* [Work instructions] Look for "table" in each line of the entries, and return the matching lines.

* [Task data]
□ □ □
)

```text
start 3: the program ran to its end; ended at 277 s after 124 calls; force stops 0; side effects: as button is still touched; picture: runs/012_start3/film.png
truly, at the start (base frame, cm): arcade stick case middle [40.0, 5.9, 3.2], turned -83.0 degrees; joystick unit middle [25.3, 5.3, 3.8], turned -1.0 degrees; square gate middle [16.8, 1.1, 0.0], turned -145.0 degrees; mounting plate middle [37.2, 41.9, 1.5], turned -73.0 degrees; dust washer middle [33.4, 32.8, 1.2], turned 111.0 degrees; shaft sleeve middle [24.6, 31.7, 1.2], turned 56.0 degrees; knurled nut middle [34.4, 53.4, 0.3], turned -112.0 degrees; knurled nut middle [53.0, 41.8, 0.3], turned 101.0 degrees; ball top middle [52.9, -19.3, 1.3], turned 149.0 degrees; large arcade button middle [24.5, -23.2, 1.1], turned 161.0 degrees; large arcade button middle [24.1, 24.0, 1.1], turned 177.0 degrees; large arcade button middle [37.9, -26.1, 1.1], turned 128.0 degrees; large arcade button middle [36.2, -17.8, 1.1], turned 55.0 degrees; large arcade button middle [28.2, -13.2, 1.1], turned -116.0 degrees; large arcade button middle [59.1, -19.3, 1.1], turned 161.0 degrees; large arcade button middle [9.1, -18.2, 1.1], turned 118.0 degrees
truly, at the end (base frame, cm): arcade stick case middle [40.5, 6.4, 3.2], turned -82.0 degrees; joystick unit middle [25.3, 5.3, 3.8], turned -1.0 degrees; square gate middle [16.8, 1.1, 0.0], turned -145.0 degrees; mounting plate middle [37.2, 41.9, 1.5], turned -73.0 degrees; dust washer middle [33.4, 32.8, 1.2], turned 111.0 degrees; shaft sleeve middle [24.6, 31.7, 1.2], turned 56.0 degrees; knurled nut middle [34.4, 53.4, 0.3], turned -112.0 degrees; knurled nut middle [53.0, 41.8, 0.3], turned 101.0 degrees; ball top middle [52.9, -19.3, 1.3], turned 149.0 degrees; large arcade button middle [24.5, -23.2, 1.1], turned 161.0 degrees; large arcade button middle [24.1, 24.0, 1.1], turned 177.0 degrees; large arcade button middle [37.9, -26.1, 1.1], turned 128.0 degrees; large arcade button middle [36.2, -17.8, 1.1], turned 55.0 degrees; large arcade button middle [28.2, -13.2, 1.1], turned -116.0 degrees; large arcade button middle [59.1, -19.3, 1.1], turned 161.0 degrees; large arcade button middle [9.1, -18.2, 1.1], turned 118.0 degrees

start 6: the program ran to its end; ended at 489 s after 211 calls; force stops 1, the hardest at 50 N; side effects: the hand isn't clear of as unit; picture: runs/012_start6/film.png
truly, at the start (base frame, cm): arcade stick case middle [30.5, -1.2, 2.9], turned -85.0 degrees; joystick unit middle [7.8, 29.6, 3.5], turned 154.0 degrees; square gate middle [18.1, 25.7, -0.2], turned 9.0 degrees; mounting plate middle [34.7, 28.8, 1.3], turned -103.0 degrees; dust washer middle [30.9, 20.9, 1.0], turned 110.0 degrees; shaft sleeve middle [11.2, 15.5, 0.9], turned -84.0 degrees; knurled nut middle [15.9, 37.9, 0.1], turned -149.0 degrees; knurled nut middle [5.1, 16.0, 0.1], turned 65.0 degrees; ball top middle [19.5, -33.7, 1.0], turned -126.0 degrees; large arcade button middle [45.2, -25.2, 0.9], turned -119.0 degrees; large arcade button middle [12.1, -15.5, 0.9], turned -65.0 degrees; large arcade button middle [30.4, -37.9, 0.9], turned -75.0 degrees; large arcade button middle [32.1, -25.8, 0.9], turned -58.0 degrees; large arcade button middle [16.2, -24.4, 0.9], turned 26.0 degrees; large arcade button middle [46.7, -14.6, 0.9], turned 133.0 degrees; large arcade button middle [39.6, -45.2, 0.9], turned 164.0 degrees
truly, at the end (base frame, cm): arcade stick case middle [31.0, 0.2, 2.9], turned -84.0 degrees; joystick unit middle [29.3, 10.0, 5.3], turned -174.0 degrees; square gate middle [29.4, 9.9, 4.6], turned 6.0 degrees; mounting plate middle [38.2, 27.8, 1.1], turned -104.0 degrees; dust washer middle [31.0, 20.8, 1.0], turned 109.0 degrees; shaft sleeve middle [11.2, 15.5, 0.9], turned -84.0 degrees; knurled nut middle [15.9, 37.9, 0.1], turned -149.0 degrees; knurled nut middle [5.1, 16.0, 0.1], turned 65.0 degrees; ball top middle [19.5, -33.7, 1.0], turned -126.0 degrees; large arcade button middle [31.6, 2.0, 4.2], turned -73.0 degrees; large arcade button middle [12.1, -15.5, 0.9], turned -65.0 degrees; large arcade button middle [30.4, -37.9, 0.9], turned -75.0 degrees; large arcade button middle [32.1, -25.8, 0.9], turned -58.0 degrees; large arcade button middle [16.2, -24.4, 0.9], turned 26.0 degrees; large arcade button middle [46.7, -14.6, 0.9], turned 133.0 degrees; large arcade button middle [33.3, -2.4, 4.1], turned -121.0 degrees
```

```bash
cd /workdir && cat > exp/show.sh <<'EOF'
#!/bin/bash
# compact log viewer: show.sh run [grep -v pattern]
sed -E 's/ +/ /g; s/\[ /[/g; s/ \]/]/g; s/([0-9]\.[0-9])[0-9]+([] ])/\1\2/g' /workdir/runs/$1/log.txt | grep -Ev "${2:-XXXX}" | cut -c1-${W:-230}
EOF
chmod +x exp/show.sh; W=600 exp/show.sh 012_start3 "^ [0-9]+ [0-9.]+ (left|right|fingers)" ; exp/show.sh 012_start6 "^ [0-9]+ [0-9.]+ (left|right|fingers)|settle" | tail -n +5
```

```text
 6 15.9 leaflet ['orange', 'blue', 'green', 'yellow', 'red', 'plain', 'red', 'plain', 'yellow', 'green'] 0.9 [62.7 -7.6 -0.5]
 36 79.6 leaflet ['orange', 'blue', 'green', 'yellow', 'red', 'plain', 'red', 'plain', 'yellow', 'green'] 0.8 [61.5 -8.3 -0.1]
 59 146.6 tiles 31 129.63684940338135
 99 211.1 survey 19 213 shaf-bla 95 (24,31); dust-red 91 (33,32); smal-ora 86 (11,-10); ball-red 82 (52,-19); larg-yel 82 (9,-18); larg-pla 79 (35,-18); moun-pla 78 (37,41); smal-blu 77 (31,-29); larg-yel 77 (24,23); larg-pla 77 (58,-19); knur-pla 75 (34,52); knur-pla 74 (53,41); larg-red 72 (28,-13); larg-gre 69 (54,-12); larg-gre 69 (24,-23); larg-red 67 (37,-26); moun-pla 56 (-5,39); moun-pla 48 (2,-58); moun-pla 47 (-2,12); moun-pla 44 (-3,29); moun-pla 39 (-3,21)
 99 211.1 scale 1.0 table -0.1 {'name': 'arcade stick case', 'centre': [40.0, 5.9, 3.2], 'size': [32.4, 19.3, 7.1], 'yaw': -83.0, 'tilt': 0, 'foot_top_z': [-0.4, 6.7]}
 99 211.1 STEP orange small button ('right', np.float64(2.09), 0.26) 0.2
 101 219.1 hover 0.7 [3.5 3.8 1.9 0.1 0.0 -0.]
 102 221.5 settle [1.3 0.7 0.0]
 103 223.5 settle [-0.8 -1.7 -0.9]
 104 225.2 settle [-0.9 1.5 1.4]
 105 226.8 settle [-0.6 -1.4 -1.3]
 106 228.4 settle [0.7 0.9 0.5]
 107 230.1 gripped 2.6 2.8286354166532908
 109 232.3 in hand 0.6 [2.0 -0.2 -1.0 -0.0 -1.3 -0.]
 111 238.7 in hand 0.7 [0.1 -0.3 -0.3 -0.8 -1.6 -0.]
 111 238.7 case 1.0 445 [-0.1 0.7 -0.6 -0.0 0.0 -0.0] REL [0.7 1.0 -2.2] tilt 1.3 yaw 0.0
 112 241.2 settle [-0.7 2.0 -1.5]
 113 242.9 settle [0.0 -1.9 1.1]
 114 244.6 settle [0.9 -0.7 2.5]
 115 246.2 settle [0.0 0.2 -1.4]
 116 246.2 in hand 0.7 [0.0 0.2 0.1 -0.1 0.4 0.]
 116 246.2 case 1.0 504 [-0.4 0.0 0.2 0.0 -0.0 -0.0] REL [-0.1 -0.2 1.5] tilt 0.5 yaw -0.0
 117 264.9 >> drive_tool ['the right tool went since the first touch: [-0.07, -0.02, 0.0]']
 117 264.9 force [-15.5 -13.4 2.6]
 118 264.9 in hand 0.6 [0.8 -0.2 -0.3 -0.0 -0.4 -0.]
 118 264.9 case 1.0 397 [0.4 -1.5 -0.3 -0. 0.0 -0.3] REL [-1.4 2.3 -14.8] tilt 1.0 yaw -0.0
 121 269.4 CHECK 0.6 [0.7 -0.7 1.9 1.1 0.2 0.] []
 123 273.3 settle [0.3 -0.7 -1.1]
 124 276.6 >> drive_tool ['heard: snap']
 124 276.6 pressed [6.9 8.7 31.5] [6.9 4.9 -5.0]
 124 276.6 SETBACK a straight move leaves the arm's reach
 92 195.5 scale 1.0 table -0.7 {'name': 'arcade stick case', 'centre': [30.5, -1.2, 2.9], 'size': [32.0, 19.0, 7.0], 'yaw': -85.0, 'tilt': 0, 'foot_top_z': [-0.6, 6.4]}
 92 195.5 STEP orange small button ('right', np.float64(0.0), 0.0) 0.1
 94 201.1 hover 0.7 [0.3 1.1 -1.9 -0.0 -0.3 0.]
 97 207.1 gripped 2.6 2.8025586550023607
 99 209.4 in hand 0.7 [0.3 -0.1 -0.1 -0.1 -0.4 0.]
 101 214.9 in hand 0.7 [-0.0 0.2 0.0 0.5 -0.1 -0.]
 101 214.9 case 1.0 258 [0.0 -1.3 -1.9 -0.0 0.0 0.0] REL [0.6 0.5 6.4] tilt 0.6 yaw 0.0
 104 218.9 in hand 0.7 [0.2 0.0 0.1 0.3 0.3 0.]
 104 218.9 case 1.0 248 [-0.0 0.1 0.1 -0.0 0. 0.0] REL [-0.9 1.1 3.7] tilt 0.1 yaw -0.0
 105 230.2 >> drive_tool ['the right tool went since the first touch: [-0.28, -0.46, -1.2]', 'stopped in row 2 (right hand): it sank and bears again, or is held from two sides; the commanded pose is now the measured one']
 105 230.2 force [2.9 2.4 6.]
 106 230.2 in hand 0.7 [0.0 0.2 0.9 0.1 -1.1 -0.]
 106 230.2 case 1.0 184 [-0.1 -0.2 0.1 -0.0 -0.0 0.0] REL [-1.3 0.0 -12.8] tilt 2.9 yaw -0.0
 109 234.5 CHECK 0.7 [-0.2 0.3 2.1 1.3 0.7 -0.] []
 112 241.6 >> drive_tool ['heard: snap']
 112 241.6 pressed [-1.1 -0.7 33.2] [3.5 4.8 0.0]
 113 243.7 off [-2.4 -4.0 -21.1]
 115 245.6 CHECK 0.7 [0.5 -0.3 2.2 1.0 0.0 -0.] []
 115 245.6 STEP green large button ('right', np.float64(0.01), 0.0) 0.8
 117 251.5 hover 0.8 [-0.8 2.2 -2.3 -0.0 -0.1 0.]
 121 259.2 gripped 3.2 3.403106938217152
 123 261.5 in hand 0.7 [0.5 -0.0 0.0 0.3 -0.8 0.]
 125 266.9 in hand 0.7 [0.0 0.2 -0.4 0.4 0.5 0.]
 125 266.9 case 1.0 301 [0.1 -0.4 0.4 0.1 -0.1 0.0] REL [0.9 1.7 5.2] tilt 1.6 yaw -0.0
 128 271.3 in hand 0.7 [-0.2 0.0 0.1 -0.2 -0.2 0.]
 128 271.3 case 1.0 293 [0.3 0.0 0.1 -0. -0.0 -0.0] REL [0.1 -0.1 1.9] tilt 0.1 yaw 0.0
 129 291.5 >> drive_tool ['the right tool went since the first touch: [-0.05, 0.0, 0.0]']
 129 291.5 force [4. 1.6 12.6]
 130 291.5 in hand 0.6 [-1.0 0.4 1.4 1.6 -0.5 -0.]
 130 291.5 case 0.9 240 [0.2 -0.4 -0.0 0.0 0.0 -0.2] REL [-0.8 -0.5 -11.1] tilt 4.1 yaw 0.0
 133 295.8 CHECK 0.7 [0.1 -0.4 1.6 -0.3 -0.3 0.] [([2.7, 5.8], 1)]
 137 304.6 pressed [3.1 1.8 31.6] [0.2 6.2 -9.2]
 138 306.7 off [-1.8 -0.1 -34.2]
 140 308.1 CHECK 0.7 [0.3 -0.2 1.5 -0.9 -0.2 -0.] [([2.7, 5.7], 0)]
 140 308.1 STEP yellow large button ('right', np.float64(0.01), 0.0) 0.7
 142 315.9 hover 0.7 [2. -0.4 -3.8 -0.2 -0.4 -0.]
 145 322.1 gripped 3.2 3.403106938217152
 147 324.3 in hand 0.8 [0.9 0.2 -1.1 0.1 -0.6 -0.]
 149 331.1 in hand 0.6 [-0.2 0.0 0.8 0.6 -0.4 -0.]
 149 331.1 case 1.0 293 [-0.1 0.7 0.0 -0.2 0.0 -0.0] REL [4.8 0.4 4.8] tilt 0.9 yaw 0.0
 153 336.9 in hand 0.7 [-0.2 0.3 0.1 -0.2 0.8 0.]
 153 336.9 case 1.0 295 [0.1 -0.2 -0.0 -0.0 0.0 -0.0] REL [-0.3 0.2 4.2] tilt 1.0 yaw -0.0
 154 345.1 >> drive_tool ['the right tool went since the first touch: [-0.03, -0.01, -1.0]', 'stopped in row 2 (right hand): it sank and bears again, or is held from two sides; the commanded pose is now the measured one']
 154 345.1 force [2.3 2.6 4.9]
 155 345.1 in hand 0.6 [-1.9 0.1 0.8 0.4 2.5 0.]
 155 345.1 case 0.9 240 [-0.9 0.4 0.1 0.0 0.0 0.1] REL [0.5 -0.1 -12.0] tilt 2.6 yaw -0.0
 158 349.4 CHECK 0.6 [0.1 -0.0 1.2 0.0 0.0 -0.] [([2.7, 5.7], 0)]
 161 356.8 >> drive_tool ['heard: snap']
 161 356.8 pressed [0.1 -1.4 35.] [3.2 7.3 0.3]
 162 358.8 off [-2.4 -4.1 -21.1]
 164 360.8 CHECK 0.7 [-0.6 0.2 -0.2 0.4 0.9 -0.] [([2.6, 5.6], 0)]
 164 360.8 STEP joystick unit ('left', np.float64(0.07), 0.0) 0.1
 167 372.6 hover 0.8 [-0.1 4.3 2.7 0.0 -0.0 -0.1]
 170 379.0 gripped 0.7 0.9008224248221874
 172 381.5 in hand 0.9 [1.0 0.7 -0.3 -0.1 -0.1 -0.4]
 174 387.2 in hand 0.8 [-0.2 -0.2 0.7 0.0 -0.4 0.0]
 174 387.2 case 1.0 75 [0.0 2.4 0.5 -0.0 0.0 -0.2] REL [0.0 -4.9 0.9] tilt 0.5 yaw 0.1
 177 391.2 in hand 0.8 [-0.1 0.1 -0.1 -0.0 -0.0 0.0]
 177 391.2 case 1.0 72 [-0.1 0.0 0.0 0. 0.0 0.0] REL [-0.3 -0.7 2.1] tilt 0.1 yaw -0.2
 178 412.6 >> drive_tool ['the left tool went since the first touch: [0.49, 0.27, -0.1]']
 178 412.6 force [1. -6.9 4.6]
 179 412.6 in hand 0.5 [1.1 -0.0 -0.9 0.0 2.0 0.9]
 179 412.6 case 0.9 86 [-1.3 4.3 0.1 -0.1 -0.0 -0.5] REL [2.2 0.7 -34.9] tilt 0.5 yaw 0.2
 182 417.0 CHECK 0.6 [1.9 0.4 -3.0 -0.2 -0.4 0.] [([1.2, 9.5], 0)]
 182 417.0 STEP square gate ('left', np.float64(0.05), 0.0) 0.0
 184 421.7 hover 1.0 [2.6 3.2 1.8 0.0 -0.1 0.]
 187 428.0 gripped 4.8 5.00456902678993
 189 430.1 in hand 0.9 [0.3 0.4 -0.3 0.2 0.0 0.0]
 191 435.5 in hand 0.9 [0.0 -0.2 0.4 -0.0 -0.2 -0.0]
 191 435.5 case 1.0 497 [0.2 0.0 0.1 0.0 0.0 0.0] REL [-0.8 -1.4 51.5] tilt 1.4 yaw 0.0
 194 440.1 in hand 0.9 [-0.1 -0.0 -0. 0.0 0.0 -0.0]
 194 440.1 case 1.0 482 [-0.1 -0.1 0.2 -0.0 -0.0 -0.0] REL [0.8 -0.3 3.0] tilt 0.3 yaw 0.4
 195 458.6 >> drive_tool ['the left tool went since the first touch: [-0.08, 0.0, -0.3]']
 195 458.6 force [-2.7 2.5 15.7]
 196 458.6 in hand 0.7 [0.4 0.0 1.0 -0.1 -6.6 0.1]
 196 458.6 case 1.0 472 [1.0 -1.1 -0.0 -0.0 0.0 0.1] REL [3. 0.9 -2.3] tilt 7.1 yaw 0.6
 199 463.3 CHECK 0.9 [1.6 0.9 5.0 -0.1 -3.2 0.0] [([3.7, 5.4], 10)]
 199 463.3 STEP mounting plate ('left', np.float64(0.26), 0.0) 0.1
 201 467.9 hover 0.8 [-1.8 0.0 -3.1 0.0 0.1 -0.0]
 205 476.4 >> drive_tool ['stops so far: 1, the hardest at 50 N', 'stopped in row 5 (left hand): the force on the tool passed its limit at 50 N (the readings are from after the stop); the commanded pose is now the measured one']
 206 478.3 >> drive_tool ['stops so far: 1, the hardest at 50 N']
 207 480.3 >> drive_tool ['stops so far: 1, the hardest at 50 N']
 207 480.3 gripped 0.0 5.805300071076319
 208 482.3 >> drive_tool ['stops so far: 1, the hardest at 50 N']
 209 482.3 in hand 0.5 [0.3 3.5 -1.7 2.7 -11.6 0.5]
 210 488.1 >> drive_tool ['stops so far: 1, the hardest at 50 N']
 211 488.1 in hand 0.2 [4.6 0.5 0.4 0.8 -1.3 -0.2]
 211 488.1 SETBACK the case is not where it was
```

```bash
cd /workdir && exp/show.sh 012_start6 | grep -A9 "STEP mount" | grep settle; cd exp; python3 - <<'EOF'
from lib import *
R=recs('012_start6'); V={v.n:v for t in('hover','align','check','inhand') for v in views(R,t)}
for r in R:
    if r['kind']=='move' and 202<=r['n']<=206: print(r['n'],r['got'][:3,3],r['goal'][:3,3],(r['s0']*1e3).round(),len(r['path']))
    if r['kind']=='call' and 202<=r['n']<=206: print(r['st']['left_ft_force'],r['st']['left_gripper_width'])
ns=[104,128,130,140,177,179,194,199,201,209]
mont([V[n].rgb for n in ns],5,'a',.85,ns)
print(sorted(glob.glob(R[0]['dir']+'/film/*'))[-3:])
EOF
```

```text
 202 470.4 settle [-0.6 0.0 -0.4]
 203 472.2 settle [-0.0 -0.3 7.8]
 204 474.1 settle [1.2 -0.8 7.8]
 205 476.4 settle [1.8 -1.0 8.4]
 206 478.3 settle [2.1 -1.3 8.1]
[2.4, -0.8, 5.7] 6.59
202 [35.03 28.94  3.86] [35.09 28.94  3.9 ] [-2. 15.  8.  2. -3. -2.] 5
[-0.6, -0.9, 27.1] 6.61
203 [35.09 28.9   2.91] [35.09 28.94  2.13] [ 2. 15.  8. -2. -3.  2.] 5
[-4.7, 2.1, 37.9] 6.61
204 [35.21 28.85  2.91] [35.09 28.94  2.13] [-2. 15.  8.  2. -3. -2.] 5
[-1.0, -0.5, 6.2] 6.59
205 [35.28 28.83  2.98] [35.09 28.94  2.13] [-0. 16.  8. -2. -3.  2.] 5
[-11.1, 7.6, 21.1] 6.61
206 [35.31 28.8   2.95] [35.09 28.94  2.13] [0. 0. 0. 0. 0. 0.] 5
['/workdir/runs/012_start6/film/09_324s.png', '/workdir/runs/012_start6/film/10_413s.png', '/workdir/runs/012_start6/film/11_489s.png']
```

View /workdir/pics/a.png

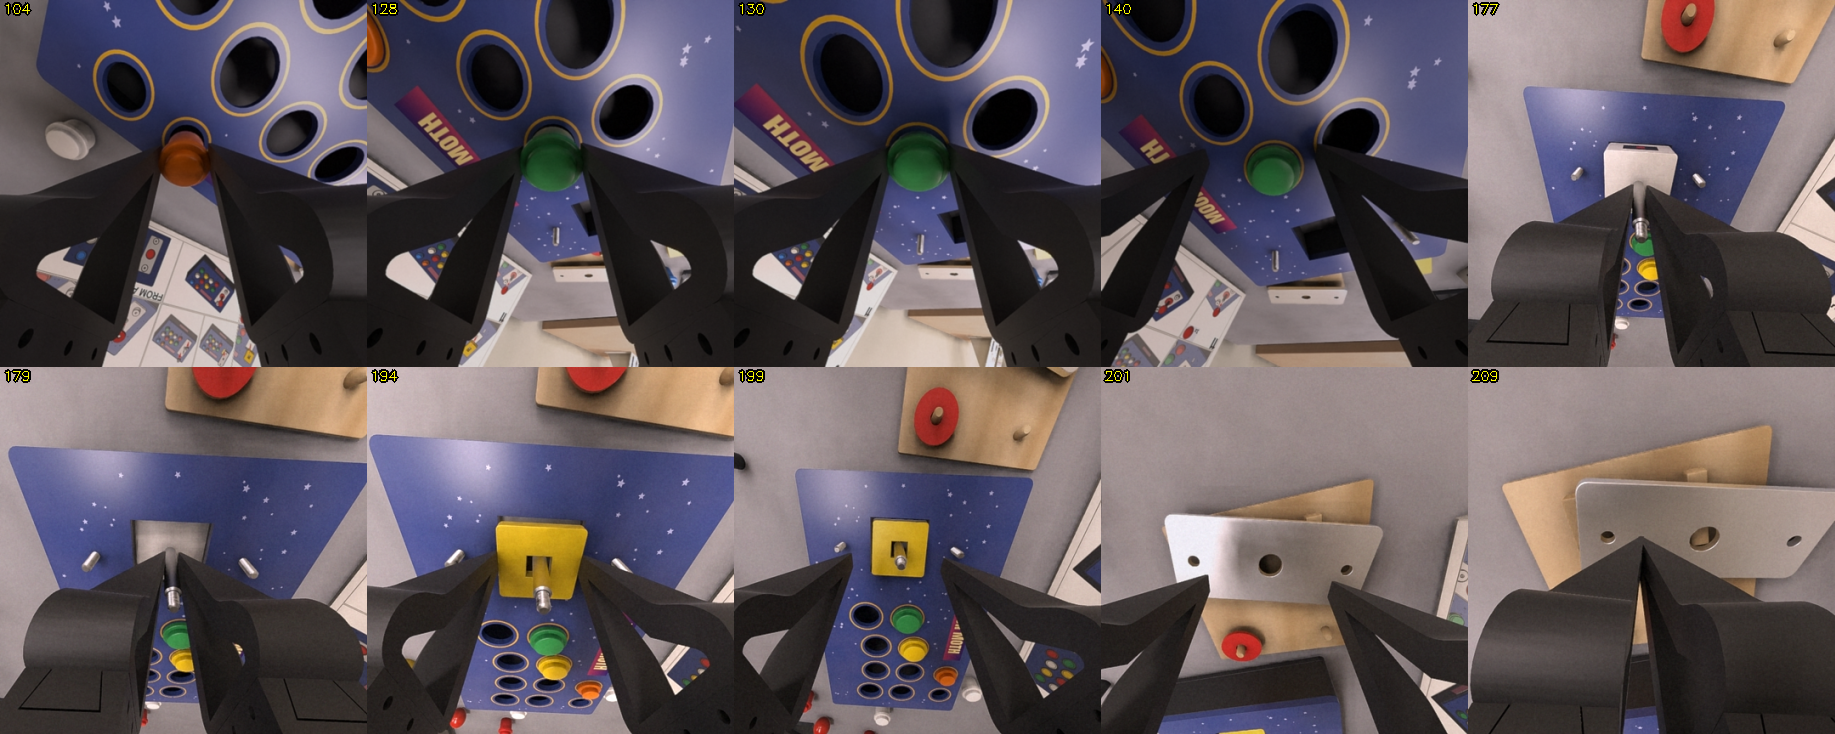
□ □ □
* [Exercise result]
 99 211.1 scale 1.0 table -0.1 {'name': 'arcade stick case', 'centre': [40.0, 5.9, 3.2], 'size': [32.4, 19.3, 7.1], 'yaw': -83.0, 'tilt': 0, 'foot_top_z': [-0.4, 6.7]}
 92 195.5 scale 1.0 table -0.7 {'name': 'arcade stick case', 'centre': [30.5, -1.2, 2.9], 'size': [32.0, 19.0, 7.0], 'yaw': -85.0, 'tilt': 0, 'foot_top_z': [-0.6, 6.4]}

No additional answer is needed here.